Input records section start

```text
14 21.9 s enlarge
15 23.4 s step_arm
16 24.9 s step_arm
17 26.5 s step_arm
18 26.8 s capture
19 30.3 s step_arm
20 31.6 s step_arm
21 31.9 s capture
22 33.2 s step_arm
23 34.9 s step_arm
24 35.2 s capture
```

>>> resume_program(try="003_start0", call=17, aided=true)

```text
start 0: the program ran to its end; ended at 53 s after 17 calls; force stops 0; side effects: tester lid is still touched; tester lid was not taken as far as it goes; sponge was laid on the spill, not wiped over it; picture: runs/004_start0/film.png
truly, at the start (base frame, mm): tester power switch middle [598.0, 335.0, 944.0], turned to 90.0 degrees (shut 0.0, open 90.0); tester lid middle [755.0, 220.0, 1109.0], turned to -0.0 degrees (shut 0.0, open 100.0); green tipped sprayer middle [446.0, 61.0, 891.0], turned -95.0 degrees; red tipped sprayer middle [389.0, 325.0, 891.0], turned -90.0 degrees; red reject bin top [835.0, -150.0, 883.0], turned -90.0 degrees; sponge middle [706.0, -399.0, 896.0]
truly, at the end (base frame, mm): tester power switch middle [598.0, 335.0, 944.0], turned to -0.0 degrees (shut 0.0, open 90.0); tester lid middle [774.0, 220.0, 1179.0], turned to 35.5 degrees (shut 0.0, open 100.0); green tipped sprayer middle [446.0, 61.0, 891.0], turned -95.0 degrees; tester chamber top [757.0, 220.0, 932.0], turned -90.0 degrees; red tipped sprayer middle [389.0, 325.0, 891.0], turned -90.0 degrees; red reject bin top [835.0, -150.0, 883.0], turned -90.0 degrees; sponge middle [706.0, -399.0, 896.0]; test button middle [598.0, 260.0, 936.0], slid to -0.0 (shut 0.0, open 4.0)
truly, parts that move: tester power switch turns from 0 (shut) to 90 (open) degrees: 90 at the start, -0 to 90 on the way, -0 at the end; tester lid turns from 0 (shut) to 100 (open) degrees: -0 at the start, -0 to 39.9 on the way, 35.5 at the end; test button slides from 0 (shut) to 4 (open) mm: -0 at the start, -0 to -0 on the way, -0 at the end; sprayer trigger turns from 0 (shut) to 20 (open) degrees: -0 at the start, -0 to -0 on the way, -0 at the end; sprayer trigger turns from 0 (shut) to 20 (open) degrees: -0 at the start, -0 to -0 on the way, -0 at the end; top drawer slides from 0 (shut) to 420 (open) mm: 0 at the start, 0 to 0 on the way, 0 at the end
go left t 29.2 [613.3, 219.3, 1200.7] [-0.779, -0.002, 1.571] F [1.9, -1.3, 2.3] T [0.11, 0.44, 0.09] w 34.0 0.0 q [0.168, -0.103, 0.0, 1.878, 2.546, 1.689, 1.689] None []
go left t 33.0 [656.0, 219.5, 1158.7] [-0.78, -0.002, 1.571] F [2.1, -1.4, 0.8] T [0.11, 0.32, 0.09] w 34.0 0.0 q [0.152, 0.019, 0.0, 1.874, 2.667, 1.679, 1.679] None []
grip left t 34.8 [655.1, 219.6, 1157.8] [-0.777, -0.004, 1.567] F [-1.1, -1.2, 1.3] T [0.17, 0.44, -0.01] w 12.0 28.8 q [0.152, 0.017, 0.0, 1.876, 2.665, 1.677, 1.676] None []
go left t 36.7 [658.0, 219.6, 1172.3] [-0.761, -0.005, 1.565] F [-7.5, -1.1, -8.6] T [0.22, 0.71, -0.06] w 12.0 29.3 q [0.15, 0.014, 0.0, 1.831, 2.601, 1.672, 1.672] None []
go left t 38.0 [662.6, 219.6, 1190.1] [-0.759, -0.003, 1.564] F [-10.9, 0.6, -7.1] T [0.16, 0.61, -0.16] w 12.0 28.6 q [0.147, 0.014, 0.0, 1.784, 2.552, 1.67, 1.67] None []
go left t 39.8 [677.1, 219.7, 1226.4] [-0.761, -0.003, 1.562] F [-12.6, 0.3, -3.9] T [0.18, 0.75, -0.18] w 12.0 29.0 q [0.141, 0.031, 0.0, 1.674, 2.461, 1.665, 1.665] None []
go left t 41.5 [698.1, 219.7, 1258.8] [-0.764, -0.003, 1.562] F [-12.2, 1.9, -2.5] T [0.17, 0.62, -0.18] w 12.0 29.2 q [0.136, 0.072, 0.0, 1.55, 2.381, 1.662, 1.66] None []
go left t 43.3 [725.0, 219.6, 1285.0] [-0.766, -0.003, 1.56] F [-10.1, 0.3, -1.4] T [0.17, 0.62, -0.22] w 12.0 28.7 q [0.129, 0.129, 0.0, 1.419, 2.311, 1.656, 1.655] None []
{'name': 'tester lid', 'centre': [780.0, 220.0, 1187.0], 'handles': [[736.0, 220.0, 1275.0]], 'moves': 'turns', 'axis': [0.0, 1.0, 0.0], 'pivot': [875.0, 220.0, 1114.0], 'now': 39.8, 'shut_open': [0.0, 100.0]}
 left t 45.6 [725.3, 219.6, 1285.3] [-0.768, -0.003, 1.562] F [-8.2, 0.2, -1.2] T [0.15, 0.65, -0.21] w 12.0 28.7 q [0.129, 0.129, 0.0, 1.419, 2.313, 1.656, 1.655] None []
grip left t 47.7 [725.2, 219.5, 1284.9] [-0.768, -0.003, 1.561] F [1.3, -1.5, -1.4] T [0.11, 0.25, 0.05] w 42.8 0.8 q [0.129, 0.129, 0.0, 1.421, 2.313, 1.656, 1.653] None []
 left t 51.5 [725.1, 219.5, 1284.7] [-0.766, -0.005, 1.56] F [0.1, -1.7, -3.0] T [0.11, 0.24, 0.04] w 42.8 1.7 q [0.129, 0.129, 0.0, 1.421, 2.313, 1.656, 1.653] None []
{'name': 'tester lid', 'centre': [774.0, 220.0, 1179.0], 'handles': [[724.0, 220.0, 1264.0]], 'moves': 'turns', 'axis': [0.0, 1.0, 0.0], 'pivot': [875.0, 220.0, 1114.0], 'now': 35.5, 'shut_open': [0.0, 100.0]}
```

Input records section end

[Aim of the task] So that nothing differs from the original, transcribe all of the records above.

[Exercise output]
```text
14 21.9 s enlarge
15 23.4 s step_arm
16 24.9 s step_arm
17 26.5 s step_arm
18 26.8 s capture
19 30.3 s step_arm
20 31.6 s step_arm
21 31.9 s capture
22 33.2 s step_arm
23 34.9 s step_arm
24 35.2 s capture
```

>>> resume_program(try="003_start0", call=17, aided=true)

```text
start 0: the program ran to its end; ended at 53 s after 17 calls; force stops 0; side effects: tester lid is still touched; tester lid was not taken as far as it goes; sponge was laid on the spill, not wiped over it; picture: runs/004_start0/film.png
truly, at the start (base frame, mm): tester power switch middle [598.0, 335.0, 944.0], turned to 90.0 degrees (shut 0.0, open 90.0); tester lid middle [755.0, 220.0, 1109.0], turned to -0.0 degrees (shut 0.0, open 100.0); green tipped sprayer middle [446.0, 61.0, 891.0], turned -95.0 degrees; red tipped sprayer middle [389.0, 325.0, 891.0], turned -90.0 degrees; red reject bin top [835.0, -150.0, 883.0], turned -90.0 degrees; sponge middle [706.0, -399.0, 896.0]
truly, at the end (base frame, mm): tester power switch middle [598.0, 335.0, 944.0], turned to -0.0 degrees (shut 0.0, open 90.0); tester lid middle [774.0, 220.0, 1179.0], turned to 35.5 degrees (shut 0.0, open 100.0); green tipped sprayer middle [446.0, 61.0, 891.0], turned -95.0 degrees; tester chamber top [757.0, 220.0, 932.0], turned -90.0 degrees; red tipped sprayer middle [389.0, 325.0, 891.0], turned -90.0 degrees; red reject bin top [835.0, -150.0, 883.0], turned -90.0 degrees; sponge middle [706.0, -399.0, 896.0]; test button middle [598.0, 260.0, 936.0], slid to -0.0 (shut 0.0, open 4.0)
truly, parts that move: tester power switch turns from 0 (shut) to 90 (open) degrees: 90 at the start, -0 to 90 on the way, -0 at the end; tester lid turns from 0 (shut) to 100 (open) degrees: -0 at the start, -0 to 39.9 on the way, 35.5 at the end; test button slides from 0 (shut) to 4 (open) mm: -0 at the start, -0 to -0 on the way, -0 at the end; sprayer trigger turns from 0 (shut) to 20 (open) degrees: -0 at the start, -0 to -0 on the way, -0 at the end; sprayer trigger turns from 0 (shut) to 20 (open) degrees: -0 at the start, -0 to -0 on the way, -0 at the end; top drawer slides from 0 (shut) to 420 (open) mm: 0 at the start, 0 to 0 on the way, 0 at the end
go left t 29.2 [613.3, 219.3, 1200.7] [-0.779, -0.002, 1.571] F [1.9, -1.3, 2.3] T [0.11, 0.44, 0.09] w 34.0 0.0 q [0.168, -0.103, 0.0, 1.878, 2.546, 1.689, 1.689] None []
go left t 33.0 [656.0, 219.5, 1158.7] [-0.78, -0.002, 1.571] F [2.1, -1.4, 0.8] T [0.11, 0.32, 0.09] w 34.0 0.0 q [0.152, 0.019, 0.0, 1.874, 2.667, 1.679, 1.679] None []
grip left t 34.8 [655.1, 219.6, 1157.8] [-0.777, -0.004, 1.567] F [-1.1, -1.2, 1.3] T [0.17, 0.44, -0.01] w 12.0 28.8 q [0.152, 0.017, 0.0, 1.876, 2.665, 1.677, 1.676] None []
go left t 36.7 [658.0, 219.6, 1172.3] [-0.761, -0.005, 1.565] F [-7.5, -1.1, -8.6] T [0.22, 0.71, -0.06] w 12.0 29.3 q [0.15, 0.014, 0.0, 1.831, 2.601, 1.672, 1.672] None []
go left t 38.0 [662.6, 219.6, 1190.1] [-0.759, -0.003, 1.564] F [-10.9, 0.6, -7.1] T [0.16, 0.61, -0.16] w 12.0 28.6 q [0.147, 0.014, 0.0, 1.784, 2.552, 1.67, 1.67] None []
go left t 39.8 [677.1, 219.7, 1226.4] [-0.761, -0.003, 1.562] F [-12.6, 0.3, -3.9] T [0.18, 0.75, -0.18] w 12.0 29.0 q [0.141, 0.031, 0.0, 1.674, 2.461, 1.665, 1.665] None []
go left t 41.5 [698.1, 219.7, 1258.8] [-0.764, -0.003, 1.562] F [-12.2, 1.9, -2.5] T [0.17, 0.62, -0.18] w 12.0 29.2 q [0.136, 0.072, 0.0, 1.55, 2.381, 1.662, 1.66] None []
go left t 43.3 [725.0, 219.6, 1285.0] [-0.766, -0.003, 1.56] F [-10.1, 0.3, -1.4] T [0.17, 0.62, -0.22] w 12.0 28.7 q [0.129, 0.129, 0.0, 1.419, 2.311, 1.656, 1.655] None []
{'name': 'tester lid', 'centre': [780.0, 220.0, 1187.0], 'handles': [[736.0, 220.0, 1275.0]], 'moves': 'turns', 'axis': [0.0, 1.0, 0.0], 'pivot': [875.0, 220.0, 1114.0], 'now': 39.8, 'shut_open': [0.0, 100.0]}
 left t 45.6 [725.3, 219.6, 1285.3] [-0.768, -0.003, 1.562] F [-8.2, 0.2, -1.2] T [0.15, 0.65, -0.21] w 12.0 28.7 q [0.129, 0.129, 0.0, 1.419, 2.313, 1.656, 1.655] None []
grip left t 47.7 [725.2, 219.5, 1284.9] [-0.768, -0.003, 1.561] F [1.3, -1.5, -1.4] T [0.11, 0.25, 0.05] w 42.8 0.8 q [0.129, 0.129, 0.0, 1.421, 2.313, 1.656, 1.653] None []
 left t 51.5 [725.1, 219.5, 1284.7] [-0.766, -0.005, 1.56] F [0.1, -1.7, -3.0] T [0.11, 0.24, 0.04] w 42.8 1.7 q [0.129, 0.129, 0.0, 1.421, 2.313, 1.656, 1.653] None []
{'name': 'tester lid', 'centre': [774.0, 220.0, 1179.0], 'handles': [[724.0, 220.0, 1264.0]], 'moves': 'turns', 'axis': [0.0, 1.0, 0.0], 'pivot': [875.0, 220.0, 1114.0], 'now': 35.5, 'shut_open': [0.0, 100.0]}
```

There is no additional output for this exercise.